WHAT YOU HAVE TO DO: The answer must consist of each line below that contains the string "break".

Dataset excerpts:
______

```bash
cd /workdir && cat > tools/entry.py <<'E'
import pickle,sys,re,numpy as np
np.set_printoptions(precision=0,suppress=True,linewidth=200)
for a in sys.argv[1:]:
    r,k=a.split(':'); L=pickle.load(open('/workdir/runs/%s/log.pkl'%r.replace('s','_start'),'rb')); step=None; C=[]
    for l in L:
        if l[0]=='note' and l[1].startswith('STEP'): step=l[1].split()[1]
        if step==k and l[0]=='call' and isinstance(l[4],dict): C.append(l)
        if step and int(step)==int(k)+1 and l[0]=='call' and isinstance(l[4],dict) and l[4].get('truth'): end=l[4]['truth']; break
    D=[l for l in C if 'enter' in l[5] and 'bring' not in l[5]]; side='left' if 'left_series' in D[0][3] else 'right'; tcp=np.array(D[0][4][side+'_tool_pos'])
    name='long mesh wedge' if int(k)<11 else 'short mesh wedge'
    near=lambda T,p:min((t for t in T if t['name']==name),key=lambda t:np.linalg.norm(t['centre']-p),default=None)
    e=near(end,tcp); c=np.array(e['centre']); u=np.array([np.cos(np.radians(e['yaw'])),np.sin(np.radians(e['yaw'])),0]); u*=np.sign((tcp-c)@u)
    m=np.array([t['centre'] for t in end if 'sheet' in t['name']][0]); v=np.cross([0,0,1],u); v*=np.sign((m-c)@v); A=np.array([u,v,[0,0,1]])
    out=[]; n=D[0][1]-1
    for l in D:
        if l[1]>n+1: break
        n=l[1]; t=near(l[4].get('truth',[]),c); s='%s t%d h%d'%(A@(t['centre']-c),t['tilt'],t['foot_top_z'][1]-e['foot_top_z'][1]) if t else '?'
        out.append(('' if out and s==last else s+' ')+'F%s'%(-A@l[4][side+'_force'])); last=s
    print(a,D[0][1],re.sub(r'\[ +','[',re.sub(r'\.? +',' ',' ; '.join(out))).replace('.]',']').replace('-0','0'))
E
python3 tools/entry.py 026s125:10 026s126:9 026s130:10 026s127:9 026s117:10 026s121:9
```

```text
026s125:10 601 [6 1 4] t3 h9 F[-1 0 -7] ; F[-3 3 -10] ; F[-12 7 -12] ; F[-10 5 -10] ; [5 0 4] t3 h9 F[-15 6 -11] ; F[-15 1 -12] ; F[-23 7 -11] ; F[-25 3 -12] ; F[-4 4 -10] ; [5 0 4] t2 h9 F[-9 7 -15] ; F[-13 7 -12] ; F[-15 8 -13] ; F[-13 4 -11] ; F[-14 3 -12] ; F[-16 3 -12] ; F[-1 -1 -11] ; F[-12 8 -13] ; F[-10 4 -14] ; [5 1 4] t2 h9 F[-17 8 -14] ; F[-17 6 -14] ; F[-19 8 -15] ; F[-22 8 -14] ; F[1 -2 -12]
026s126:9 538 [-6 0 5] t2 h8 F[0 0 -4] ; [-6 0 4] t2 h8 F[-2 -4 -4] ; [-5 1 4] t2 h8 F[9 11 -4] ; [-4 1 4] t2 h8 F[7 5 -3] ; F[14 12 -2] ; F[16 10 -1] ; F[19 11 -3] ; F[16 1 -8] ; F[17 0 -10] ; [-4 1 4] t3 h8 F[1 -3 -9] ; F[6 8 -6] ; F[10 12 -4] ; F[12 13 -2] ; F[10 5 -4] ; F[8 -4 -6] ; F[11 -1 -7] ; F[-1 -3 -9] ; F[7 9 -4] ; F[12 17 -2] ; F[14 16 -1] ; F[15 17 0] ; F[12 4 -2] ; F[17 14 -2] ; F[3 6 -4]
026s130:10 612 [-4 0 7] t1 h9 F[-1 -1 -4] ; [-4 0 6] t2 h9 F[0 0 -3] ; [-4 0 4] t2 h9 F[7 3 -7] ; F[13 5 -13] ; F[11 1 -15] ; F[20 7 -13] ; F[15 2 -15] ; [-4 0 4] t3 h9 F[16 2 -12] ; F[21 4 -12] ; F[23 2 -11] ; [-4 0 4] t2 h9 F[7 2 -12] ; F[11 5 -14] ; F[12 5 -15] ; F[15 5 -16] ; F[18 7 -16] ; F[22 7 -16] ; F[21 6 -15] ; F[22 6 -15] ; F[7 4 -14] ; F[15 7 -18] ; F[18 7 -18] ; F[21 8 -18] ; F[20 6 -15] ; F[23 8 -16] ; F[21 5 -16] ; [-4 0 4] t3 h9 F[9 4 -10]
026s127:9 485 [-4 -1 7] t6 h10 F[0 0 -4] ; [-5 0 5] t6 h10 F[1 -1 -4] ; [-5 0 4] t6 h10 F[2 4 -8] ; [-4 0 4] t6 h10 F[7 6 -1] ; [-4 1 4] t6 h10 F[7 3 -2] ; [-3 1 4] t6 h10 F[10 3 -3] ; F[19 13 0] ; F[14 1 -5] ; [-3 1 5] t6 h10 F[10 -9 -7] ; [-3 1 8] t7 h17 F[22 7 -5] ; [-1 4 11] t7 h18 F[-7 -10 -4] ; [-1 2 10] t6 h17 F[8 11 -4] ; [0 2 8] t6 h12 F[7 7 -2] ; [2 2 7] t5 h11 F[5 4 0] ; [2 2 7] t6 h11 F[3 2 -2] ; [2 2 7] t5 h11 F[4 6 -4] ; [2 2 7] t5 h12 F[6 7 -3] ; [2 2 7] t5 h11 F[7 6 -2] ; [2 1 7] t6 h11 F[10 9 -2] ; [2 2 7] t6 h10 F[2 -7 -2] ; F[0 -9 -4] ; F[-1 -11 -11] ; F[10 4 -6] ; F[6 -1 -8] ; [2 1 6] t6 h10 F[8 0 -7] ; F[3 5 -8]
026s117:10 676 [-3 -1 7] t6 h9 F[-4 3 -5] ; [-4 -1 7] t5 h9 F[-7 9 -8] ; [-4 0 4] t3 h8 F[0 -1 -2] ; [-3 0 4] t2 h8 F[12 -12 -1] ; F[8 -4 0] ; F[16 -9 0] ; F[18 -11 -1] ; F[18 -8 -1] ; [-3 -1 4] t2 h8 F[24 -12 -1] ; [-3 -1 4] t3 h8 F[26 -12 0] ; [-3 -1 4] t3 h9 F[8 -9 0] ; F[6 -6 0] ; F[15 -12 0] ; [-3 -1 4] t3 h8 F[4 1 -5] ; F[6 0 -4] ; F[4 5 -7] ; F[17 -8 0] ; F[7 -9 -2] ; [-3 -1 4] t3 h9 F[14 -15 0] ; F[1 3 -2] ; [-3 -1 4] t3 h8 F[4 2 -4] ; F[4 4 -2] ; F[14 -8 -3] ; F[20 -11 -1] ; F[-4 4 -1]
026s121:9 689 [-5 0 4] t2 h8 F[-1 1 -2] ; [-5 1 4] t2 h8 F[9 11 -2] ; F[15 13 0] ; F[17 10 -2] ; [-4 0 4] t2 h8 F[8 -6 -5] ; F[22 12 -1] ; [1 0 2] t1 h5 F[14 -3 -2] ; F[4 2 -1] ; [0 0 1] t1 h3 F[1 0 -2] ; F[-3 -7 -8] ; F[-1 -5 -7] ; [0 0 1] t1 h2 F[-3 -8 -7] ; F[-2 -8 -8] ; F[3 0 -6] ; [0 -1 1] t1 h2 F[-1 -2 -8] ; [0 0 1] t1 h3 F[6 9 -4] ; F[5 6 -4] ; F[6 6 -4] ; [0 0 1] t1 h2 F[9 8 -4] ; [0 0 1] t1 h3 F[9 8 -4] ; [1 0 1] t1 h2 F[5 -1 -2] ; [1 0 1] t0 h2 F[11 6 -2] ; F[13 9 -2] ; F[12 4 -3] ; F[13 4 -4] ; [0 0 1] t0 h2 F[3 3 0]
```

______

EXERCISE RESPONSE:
        if step and int(step)==int(k)+1 and l[0]=='call' and isinstance(l[4],dict) and l[4].get('truth'): end=l[4]['truth']; break
        if l[1]>n+1: break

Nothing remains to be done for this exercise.